Archives

Rob Halford hammering away on well-tempered metal

by Ryan Snyder

Judas Priest’s final world tour comes to Winston-Salem this Sunday. (courtesy photo)

The Old Ones were, the Old Ones are, and the Old Ones shall be. Strange, but not all that surprising, that an aphorism straight from the quill of Lovecraft can so aptly be repurposed from the Elder Gods to the Metal Gods. With screaming twin lead guitars, jackhammer rhythm, songs glorifying reckless badassedness and a four-octave-range frontman clad in more leather than Ron Burgundy’s book collection, Judas Priest have been objects of profane idolatry for nearly four decades. They consecrated metal culture for the post-disco era and the likeness of singer Rob Halford remains synonymous with the menace inherent in the once-misunderstood genre.

Yet, for all the hoopla surrounding the gargantuan final world tour by the Brit pioneers, Halford remains unwavering in his commitment to his craft. He insists the retirement of founding Priest guitarist KK Downing and a lawsuit against his former manager will not impede the band’s output. To man Downing’s vacated spot and infuse youth into Priest, they recruited guitarist Richie Faulkner, who was born only months before the release of British Steel. It’s a statement that the band is by no means finished because, as Halford would put it, there’s still a lot of heavy lifting to be done.

YES! Weekly: Since this isn’t the end of touring for Priest altogether, but what will you do with the time off of the road that you will have?

Rob Halford: Knowing us we’ll be slaving away making more metal. That’s just one side of Judas Priest, that we all still get tremendous pleasure out of writing heavy metal music. It’s not only a great source of joy, but it’s still a challenge obviously because you can start the day with nothing and end the day with a piece of metal that will live longer than you will. That’s always exciting to contemplate. So we’re not really slowing down all that much, we’re just doing things on a different timetable. This world tour is the last one, but that doesn’t mean to say that we’ll be in heavy metal rocking chairs for six months of the year.

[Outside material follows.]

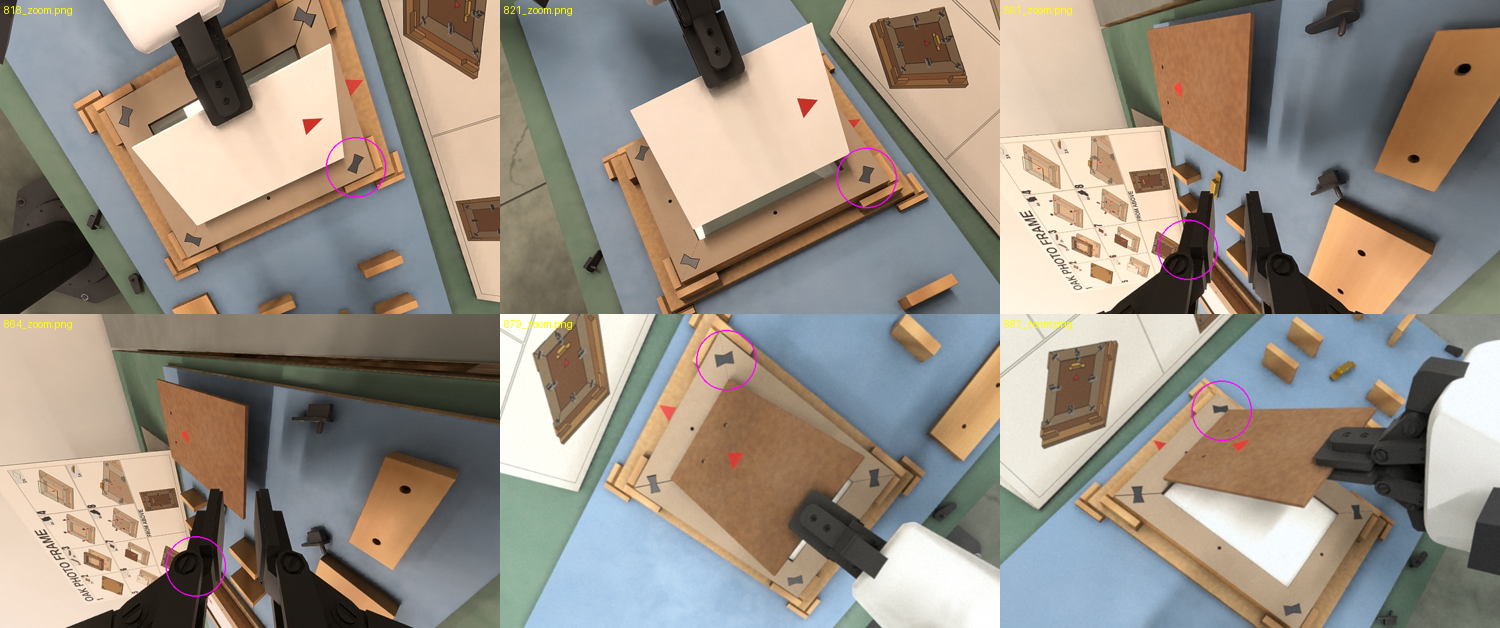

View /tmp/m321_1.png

Y!W: Where do the influences on the new music arrive from? Do you pay attention to new offshoots of metal?

RH: We’ve always acknowledged that it’s very foolish if you’re in a band and you don’t turn your radar on. It’s very easy to kind of get lost in your on world — and that’s a great thing to do — but every generation that we’ve experienced has been very inspirational to Judas Priest.

We listen to all kinds of metal. You keep your eyes and ears open. The trail that we’ve left is very diverse. We’ve been all over the play with our metal, and a lot of that has to do with the fact that we’ve tried to be very aware of what’s going on all around us in the metal world.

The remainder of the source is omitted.